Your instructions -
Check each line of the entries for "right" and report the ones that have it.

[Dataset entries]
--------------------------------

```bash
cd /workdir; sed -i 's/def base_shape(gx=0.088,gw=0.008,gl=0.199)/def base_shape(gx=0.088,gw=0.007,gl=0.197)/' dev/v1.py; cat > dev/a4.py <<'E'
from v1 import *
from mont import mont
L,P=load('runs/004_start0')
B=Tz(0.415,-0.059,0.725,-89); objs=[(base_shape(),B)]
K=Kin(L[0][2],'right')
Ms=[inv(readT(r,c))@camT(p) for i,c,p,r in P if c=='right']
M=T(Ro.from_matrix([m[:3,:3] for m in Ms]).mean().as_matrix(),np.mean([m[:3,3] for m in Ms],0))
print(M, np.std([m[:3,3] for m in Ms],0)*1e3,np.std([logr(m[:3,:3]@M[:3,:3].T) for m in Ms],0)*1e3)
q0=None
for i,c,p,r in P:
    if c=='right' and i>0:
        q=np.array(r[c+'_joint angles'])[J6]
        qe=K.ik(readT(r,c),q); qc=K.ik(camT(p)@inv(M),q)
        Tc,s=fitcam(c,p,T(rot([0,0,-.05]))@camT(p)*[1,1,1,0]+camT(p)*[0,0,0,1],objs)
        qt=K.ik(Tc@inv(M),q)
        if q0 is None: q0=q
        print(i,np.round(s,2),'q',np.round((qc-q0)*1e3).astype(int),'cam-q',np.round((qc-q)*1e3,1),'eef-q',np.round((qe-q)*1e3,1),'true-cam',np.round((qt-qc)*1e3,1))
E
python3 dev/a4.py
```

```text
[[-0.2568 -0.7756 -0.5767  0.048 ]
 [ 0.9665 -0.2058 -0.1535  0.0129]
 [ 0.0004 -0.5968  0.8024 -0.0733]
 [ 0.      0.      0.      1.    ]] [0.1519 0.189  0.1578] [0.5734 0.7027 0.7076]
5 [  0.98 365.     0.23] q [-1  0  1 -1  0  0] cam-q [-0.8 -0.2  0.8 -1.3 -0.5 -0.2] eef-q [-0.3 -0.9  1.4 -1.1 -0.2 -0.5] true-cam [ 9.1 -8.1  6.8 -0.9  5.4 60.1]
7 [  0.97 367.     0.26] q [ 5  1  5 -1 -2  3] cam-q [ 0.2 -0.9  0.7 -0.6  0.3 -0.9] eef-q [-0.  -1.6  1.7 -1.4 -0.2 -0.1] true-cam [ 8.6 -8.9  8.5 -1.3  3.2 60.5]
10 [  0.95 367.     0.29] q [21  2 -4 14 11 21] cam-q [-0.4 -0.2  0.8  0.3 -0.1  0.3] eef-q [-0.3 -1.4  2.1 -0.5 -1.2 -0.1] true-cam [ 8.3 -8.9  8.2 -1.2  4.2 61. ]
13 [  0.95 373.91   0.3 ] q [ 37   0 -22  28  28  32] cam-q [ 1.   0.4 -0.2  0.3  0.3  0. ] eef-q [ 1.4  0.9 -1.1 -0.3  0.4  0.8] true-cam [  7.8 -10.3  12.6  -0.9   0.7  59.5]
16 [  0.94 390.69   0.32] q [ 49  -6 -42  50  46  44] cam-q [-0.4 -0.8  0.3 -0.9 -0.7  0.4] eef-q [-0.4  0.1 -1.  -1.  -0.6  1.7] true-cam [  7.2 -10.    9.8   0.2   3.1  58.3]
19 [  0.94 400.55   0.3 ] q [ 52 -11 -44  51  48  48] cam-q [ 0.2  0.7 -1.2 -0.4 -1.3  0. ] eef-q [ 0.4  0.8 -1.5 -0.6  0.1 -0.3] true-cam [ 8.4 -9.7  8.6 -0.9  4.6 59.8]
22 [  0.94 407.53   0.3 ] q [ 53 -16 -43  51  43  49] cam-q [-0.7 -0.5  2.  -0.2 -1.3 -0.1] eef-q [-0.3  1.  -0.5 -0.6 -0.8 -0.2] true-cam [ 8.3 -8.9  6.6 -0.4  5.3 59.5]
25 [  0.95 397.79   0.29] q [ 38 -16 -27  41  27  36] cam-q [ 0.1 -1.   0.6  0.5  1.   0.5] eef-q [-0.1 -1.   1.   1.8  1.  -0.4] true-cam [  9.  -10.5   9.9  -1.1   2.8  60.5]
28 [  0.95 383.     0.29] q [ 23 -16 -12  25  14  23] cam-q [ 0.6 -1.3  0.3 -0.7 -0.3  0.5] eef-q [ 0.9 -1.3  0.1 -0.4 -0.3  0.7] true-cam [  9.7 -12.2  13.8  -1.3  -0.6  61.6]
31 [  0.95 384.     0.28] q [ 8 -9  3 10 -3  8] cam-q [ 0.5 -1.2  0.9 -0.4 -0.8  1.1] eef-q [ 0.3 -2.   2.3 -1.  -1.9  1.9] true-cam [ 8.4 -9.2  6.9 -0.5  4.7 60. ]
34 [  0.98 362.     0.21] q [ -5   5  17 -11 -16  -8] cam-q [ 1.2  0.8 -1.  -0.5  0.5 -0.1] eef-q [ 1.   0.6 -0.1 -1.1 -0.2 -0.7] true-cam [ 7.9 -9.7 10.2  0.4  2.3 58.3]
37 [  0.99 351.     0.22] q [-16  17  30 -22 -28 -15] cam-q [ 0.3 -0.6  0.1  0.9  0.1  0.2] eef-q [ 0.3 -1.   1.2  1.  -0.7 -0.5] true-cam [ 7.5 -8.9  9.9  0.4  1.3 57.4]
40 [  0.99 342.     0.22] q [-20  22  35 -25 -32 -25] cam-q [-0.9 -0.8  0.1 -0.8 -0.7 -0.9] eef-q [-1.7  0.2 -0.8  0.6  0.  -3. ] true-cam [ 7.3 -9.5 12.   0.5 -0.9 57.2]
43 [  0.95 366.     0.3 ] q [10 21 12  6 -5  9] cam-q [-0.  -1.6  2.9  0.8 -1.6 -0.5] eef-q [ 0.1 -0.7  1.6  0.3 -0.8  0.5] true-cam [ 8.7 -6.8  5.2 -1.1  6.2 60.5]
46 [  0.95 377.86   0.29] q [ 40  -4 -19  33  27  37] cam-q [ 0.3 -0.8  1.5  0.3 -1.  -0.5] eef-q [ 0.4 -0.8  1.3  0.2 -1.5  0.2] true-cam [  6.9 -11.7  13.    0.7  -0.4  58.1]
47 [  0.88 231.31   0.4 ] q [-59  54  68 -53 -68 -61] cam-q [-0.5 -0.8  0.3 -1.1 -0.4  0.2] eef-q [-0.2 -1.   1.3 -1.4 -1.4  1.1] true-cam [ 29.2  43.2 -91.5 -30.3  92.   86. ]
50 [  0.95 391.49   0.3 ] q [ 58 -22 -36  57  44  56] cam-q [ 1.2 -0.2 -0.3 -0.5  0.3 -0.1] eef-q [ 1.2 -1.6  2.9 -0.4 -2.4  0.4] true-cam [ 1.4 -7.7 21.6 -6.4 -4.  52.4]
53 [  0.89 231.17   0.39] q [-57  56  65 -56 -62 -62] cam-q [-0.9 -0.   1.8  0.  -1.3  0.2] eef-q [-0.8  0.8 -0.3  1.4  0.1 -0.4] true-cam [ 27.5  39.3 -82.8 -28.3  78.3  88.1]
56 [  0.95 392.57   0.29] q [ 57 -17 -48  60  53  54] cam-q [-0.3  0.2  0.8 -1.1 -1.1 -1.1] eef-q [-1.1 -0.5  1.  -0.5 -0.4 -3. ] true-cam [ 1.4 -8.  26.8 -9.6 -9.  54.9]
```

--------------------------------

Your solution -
K=Kin(L[0][2],'right')
Ms=[inv(readT(r,c))@camT(p) for i,c,p,r in P if c=='right']
    if c=='right' and i>0:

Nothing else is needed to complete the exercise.